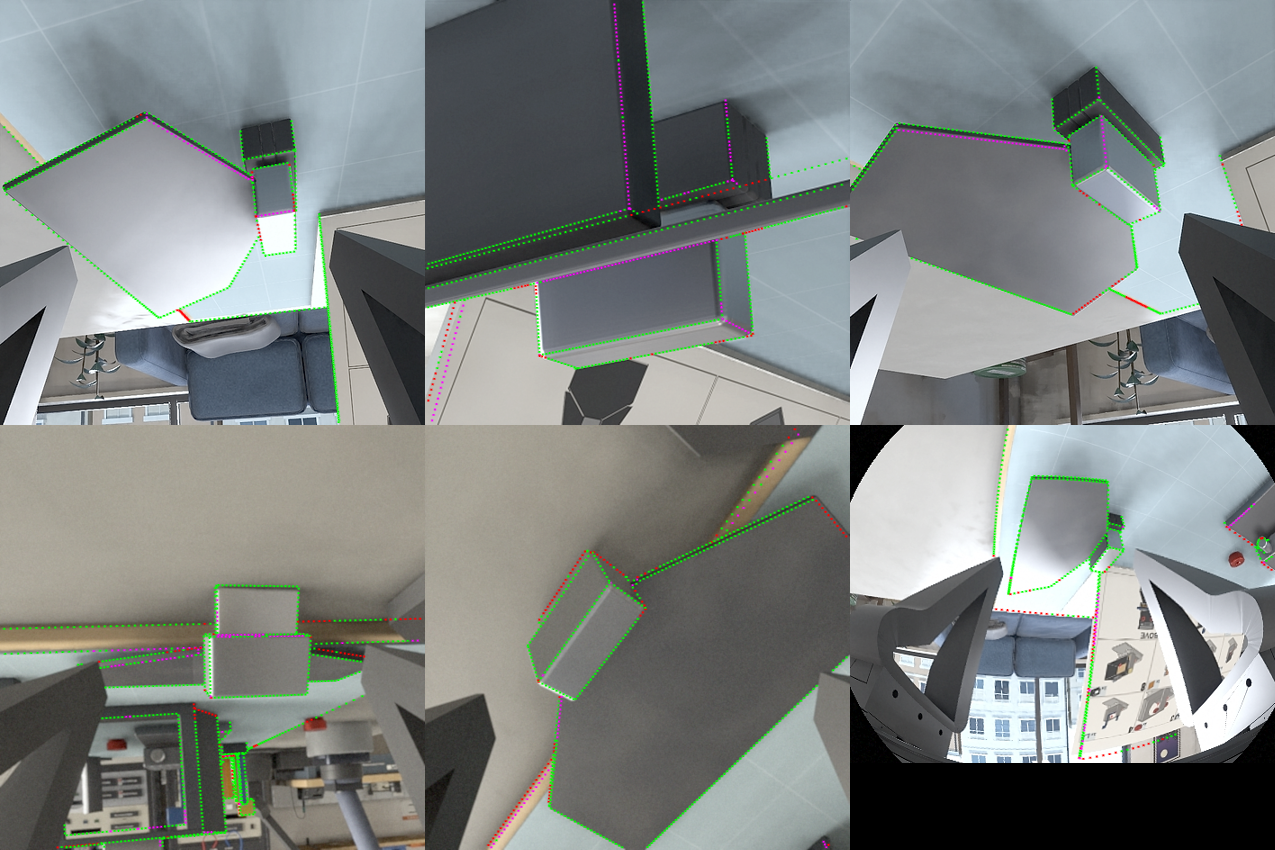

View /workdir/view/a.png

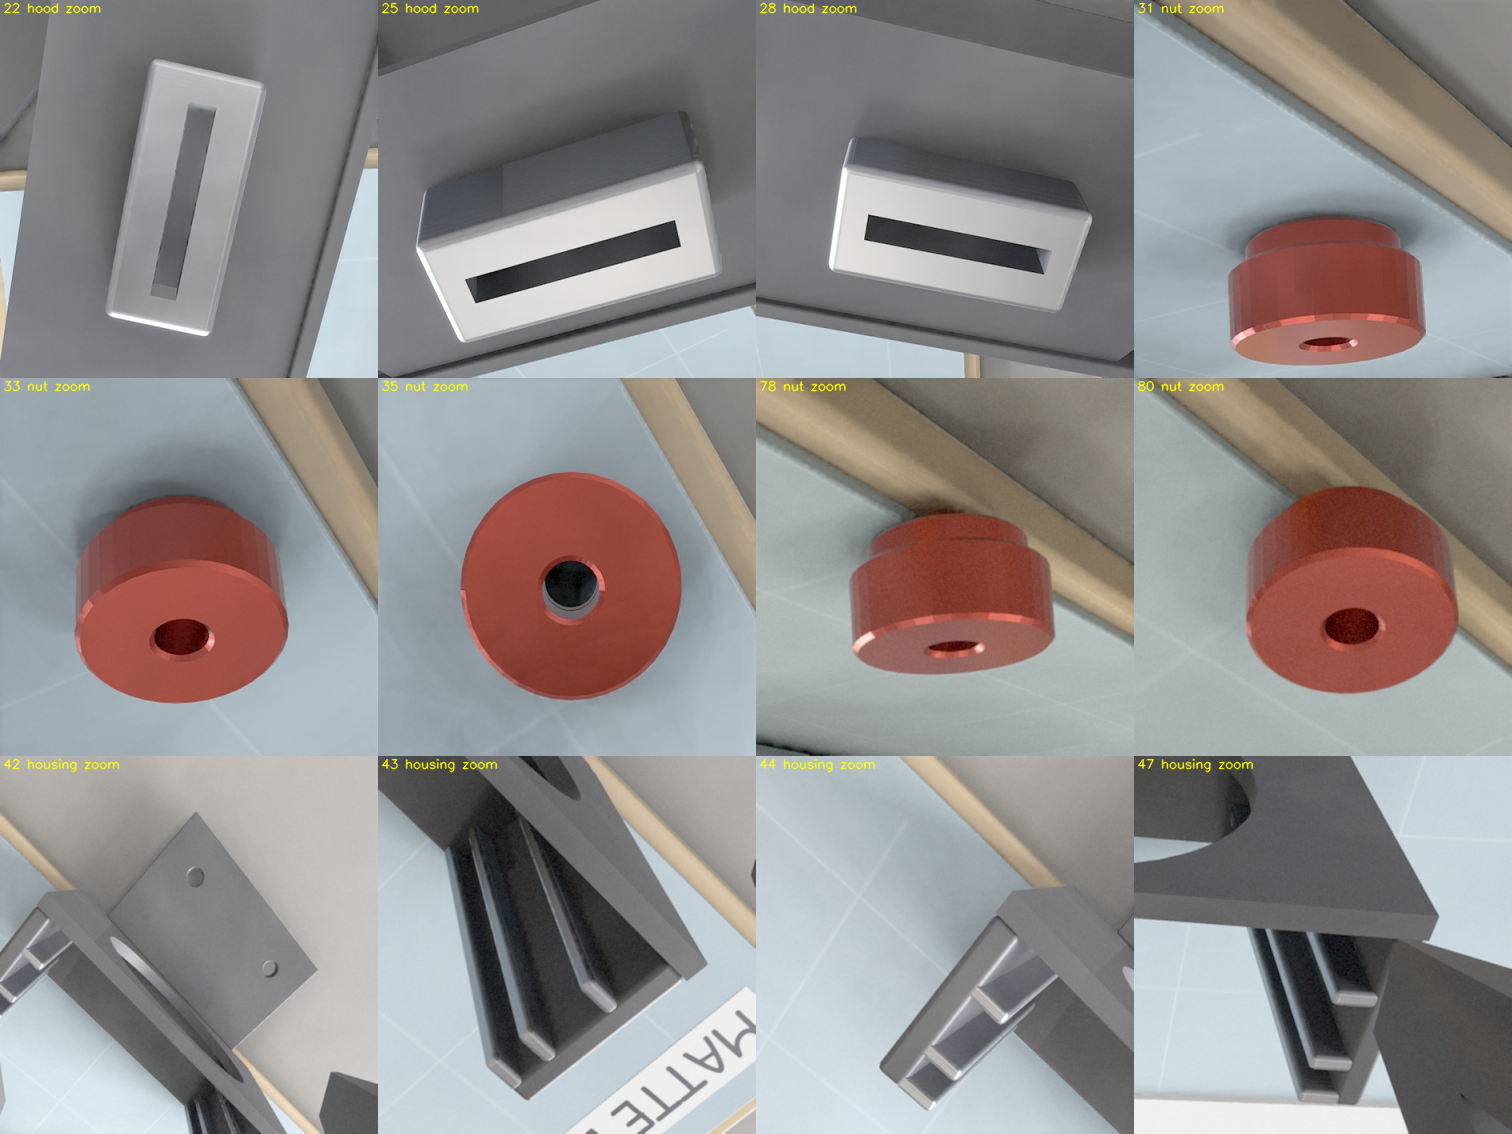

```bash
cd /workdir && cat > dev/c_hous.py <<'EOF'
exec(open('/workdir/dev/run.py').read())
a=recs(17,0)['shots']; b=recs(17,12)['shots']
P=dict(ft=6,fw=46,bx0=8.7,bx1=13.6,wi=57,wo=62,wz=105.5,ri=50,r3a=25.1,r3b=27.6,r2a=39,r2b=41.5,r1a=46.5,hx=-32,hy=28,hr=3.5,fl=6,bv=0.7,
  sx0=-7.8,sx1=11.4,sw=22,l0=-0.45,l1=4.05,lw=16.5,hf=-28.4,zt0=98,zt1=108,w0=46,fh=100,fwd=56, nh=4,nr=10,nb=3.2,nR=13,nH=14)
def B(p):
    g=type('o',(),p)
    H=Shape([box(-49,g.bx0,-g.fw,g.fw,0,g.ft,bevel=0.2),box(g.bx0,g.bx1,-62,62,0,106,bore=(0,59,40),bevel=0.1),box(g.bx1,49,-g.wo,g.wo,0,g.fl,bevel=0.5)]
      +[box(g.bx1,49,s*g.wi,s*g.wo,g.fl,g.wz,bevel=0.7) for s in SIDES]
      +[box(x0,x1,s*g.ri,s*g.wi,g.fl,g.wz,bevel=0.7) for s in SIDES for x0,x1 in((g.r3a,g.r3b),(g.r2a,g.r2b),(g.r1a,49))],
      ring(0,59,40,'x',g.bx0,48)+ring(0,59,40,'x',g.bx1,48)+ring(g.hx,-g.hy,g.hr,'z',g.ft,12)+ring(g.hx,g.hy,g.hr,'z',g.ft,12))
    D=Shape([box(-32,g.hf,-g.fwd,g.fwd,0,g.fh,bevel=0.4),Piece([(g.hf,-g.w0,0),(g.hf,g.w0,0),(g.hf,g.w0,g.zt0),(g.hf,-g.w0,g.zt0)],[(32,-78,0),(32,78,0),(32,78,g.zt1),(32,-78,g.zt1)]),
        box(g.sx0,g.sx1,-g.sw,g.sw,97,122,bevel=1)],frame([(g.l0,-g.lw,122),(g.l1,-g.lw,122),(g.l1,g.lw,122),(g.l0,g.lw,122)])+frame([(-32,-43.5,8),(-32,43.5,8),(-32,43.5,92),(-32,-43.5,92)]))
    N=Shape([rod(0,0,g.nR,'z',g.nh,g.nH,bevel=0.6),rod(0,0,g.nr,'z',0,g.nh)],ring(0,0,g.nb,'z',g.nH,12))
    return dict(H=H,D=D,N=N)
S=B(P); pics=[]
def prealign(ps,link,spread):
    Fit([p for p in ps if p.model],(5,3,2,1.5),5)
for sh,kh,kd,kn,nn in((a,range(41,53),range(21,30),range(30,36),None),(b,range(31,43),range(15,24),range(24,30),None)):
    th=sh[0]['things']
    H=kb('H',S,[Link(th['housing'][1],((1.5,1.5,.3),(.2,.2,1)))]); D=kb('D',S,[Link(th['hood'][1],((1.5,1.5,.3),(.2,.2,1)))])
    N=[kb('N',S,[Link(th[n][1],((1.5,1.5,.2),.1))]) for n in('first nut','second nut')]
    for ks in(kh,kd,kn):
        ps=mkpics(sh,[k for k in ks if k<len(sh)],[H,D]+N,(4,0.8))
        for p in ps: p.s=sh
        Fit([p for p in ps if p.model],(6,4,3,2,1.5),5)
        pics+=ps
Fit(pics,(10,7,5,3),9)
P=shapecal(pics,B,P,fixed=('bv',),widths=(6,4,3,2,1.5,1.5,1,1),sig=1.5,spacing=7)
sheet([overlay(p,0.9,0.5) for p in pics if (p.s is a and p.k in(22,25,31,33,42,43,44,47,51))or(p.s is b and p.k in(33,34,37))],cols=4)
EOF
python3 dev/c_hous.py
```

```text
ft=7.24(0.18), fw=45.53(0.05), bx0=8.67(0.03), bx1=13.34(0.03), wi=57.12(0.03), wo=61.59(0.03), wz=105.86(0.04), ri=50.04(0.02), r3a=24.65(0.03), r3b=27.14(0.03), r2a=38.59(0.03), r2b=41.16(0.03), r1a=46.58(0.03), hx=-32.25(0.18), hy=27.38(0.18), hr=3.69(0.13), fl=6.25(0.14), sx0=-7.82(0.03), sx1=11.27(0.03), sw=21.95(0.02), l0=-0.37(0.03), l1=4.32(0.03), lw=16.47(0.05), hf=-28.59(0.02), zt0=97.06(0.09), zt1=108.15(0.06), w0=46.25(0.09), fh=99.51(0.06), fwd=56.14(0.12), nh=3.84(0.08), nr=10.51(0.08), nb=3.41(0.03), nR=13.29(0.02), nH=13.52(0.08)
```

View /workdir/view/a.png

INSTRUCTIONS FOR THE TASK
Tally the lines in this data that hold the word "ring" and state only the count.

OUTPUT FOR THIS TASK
2